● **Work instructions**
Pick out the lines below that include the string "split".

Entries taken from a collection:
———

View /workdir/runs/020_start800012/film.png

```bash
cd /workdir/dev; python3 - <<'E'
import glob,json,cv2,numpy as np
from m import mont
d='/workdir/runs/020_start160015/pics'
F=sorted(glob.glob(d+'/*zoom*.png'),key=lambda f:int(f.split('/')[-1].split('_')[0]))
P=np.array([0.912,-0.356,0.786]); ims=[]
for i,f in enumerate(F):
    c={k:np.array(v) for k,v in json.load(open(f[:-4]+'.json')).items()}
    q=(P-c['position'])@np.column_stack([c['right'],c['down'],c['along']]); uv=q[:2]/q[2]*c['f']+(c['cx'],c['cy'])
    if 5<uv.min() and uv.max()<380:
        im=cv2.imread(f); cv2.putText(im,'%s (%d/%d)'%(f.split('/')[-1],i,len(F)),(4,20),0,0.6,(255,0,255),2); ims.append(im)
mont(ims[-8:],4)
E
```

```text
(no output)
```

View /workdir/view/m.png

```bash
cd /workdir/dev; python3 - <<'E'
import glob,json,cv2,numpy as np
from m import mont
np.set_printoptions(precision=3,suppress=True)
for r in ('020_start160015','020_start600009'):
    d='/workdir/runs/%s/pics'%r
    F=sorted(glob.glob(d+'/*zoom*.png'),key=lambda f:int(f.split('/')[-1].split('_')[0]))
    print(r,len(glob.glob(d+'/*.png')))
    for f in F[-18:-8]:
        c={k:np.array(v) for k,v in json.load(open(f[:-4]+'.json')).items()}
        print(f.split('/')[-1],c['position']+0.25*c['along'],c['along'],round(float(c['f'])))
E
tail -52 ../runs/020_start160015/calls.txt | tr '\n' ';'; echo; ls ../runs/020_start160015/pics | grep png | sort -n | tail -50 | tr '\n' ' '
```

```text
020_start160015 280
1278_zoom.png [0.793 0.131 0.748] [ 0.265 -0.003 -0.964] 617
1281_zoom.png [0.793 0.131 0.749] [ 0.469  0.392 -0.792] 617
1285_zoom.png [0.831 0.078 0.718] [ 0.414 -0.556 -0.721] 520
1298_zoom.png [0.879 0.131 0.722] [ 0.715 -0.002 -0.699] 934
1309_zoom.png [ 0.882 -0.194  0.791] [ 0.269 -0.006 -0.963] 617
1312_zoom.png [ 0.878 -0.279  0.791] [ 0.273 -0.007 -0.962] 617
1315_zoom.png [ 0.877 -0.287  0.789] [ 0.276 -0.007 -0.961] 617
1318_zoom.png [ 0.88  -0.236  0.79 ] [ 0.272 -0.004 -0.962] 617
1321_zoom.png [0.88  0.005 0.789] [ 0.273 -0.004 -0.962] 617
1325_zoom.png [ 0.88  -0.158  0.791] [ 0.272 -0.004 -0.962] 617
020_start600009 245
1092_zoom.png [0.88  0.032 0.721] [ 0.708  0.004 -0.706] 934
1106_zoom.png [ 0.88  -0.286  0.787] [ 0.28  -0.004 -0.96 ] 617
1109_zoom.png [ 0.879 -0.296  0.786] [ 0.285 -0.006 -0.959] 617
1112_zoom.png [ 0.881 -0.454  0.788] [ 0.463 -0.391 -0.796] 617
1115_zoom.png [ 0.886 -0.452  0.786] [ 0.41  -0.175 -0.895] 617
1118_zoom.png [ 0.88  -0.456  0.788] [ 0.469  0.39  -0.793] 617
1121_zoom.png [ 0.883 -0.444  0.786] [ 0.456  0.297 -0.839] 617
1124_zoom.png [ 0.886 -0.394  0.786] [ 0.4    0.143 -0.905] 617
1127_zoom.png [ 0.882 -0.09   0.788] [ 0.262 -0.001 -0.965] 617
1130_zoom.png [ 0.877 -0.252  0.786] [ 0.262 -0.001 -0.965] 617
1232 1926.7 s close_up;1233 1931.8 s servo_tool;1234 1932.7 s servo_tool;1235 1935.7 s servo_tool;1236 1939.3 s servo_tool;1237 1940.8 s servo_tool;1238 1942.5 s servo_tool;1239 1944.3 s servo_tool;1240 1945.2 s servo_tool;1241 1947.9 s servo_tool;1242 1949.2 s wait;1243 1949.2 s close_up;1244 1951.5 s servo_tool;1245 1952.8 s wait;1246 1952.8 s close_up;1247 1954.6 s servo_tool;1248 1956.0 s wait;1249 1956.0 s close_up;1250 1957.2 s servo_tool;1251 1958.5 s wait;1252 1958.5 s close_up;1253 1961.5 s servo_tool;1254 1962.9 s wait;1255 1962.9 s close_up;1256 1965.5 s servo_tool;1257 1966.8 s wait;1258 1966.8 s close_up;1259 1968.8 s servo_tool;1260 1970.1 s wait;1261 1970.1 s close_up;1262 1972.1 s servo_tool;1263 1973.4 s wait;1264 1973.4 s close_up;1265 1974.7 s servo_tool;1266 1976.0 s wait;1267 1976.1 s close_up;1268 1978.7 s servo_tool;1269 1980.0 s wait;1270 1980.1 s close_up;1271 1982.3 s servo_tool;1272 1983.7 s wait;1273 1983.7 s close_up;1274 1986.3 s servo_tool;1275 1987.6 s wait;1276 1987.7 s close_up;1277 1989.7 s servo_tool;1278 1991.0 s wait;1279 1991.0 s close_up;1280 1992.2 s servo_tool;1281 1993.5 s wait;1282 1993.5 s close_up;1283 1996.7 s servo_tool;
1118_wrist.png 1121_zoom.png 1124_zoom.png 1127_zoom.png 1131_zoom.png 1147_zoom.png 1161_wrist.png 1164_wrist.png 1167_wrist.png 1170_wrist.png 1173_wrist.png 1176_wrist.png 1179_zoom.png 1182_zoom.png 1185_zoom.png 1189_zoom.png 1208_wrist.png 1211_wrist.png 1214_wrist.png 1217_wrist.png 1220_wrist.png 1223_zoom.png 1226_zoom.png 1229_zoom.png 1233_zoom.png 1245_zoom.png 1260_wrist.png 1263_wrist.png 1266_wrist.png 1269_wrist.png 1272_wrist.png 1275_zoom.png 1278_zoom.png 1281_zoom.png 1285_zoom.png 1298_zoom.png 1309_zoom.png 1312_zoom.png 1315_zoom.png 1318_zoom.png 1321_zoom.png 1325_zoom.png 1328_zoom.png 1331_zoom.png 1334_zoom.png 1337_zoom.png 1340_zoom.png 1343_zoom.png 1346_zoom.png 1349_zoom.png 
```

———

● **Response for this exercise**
F=sorted(glob.glob(d+'/*zoom*.png'),key=lambda f:int(f.split('/')[-1].split('_')[0]))
        im=cv2.imread(f); cv2.putText(im,'%s (%d/%d)'%(f.split('/')[-1],i,len(F)),(4,20),0,0.6,(255,0,255),2); ims.append(im)
    F=sorted(glob.glob(d+'/*zoom*.png'),key=lambda f:int(f.split('/')[-1].split('_')[0]))
        print(f.split('/')[-1],c['position']+0.25*c['along'],c['along'],round(float(c['f'])))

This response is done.